(07.08.2012) Neues Deutschland: Wann ist ein Nazi kein Nazi mehr?

Lebensgefährte von Olympia-Ruderin Nadja Drygalla angeblich aus rechter Szene ausgestiegen
Weil sie einen Nazi als Lebensgefährten hat, verließ die Ruderin Nadja Drygalla das Olympische Dorf in London. Experten und Antifa sehen die jüngsten Ausstiegsbekundungen Michael Fischers mit Skepsis.

Ist er nun ausgestiegen oder ist er es nicht? In einem dpa-Interview sagte die Rostocker Olympia-Ruderin Nadja Drygalla, ihr Lebensgefährte, Michael Fischer, sei bereits im Mai aus der NPD und der rechten Szene insgesamt ausgestiegen. Michael Fischer kandidierte für die Rostocker NPD bei den Landtagswahlen 2011 und gilt als Kopf der gewaltbereiten Kameradschaft »Nationale Sozialisten Rostock«.

Nachdem verschiedene Medien über die Verbindung Drygallas zu Fischer berichtet hatten, zog sie vorzeitig aus dem Olympischen Dorf aus und findet sich nun Tag für Tag in den Schlagzeilen wieder. Im Gespräch mit der dpa distanzierte sie sich indes von extrem rechtem Gedankengut.

Die Angaben Drygallas bestätigte Fischer selbst am Montag im dpa-Gespräch. Es sei ein »schleichender Prozess« gewesen, sagte er der Agentur. Er sei vor den Olympischen Spielen »den Schritt gegangen, mit der Sache abzuschließen«, sei aus der Partei ausgetreten und habe auch »keinen großartigen Kontakt mehr zu Leuten, die damit zu tun haben«.

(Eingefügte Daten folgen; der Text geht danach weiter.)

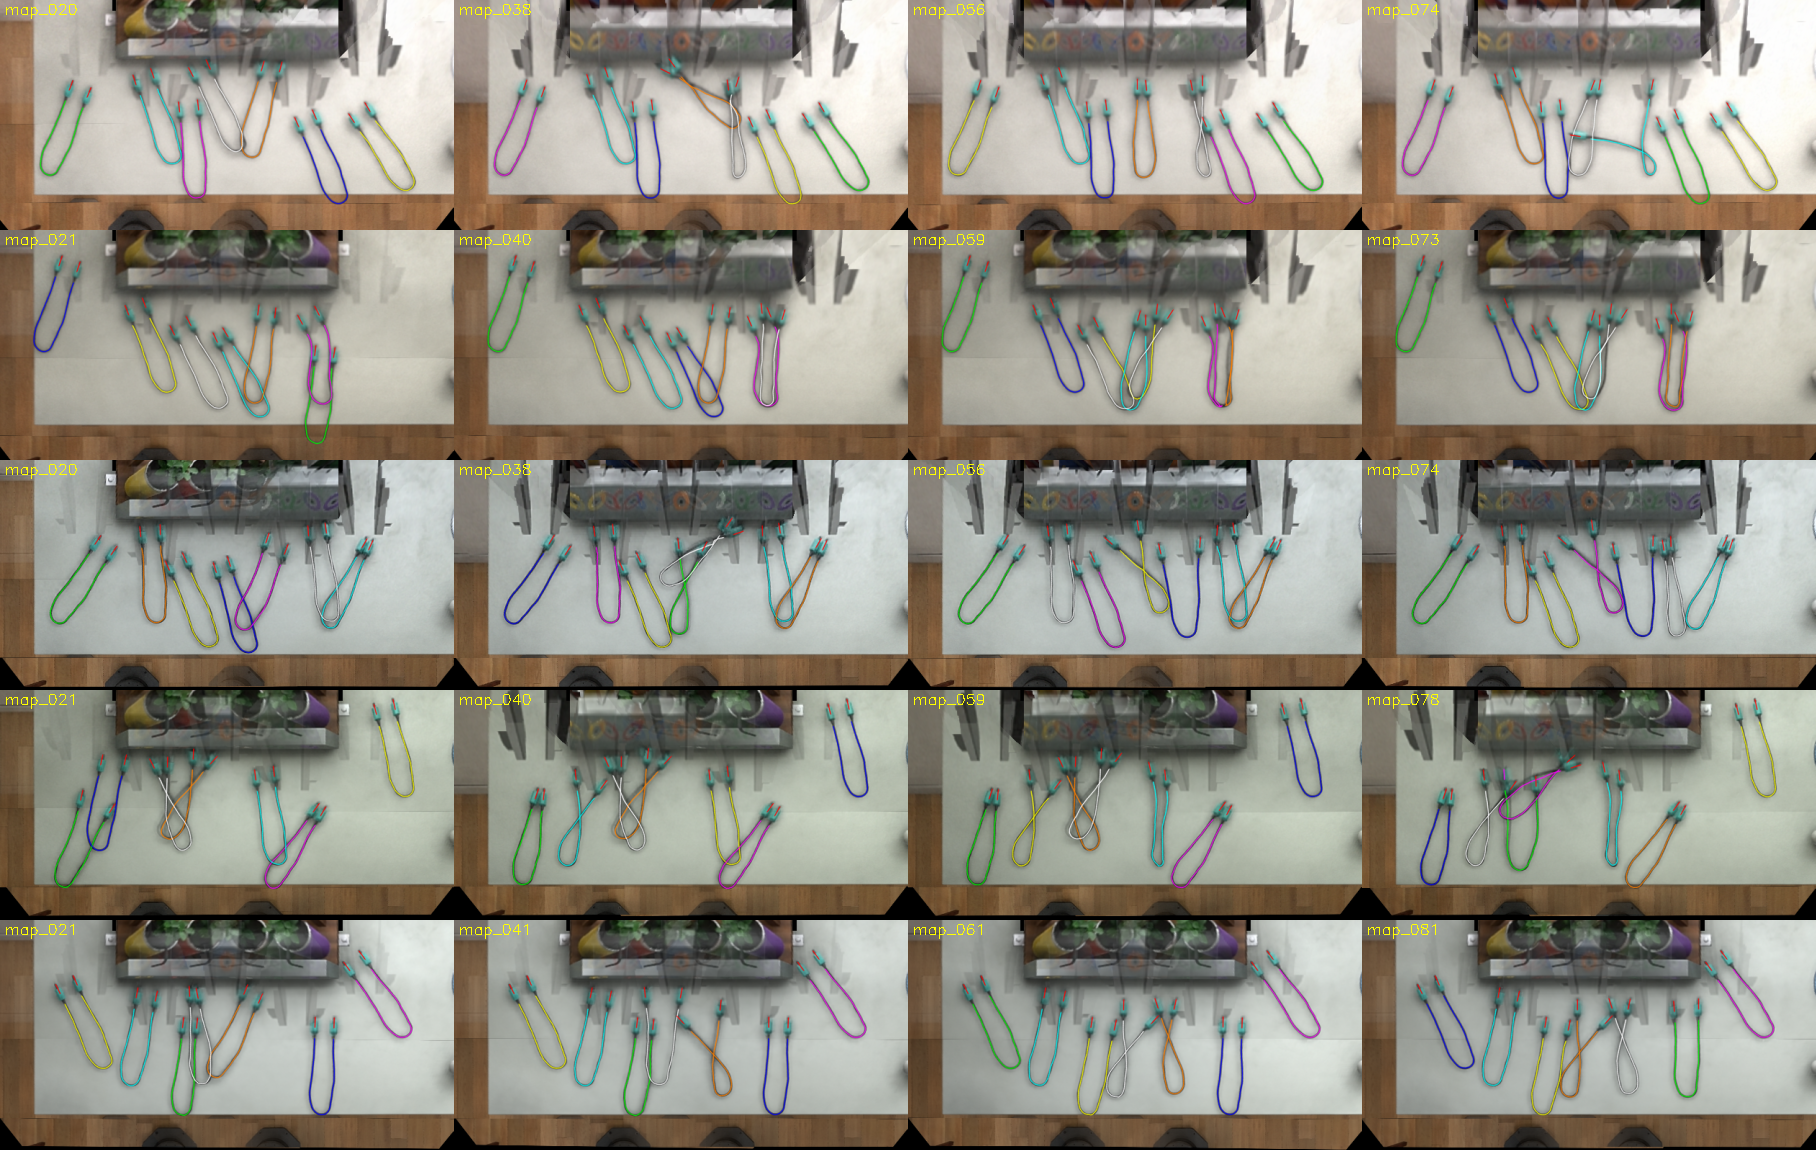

Doch stimmt das? Der letzte mit »Michael Fischer« signierte Beitrag im als rechtsextrem geltenden Internetportal »MupInfo« stammt vom 16. Juni. Fischer: »Im Nachhinein sieht das doof aus.« Die Folgen seiner Aktionen in der rechten Szene habe er für sich selbst bewusst in Kauf genommen, so Fischer weiter. »Daher würde ich nicht sagen, dass ich das bereue. Aber ich habe insbesondere Nadja nie einen Gefallen getan, insofern wäre es besser gewesen, wenn ich es nie gemacht hätte.«

»Der Ausstieg einer Szene-Größe wäre in Rostock sicherlich aufgefallen und Gesprächsthema gewesen«, heißt es im antifaschistischen Internetportal »Kombinat Fortschritt«, wo die Geschichte um Drygalla und Fischer zuerst veröffentlicht wurde. Doch beispielsweise Diskussionen und Anfeindungen, wie sie bei vergangenen Ausstiegen von Nazis bekannt wurden, finden sich im Fall Fischer nicht. Insgesamt erscheine Fischers Ausstieg »bei genauerer Betrachtung als wenig plausibel«, hieß es am Wochenende weiter. Noch im Mai war er zudem bei einem Aufmarsch aufgetreten.

»Man muss zwischen einem Rückzug und einem wirklichen Ausstieg unterscheiden«, sagte Bianca Klose von der Mobilen Beratung gegen Rechtsextremismus Berlin auf nd-Anfrage. Das eine sei, keine Aufgaben mehr zu übernehmen und in den Hintergrund zu treten, weil das Nazi-Sein »schädigend« für die eigene Biografie sei. »Ein Ausstieg heißt für uns aber nicht nur eine deutliche Distanzierung von rechtsextremen Strukturen, sondern auch von rassistischen Positionen, ein Ablegen rechter Symbole und auch eine Auseinandersetzung mit der eigenen Täterrolle«, so Klose.

»Bis er uns überzeugende Belege für seinen Ausstieg liefert, betrachten wir ihn weiterhin als Neonazi«, hieß es beim »Kombinat Fortschritt« vor Fischers dpa-Interview. Ob dessen Bekundungen nun ausreichen, bleibt fraglich.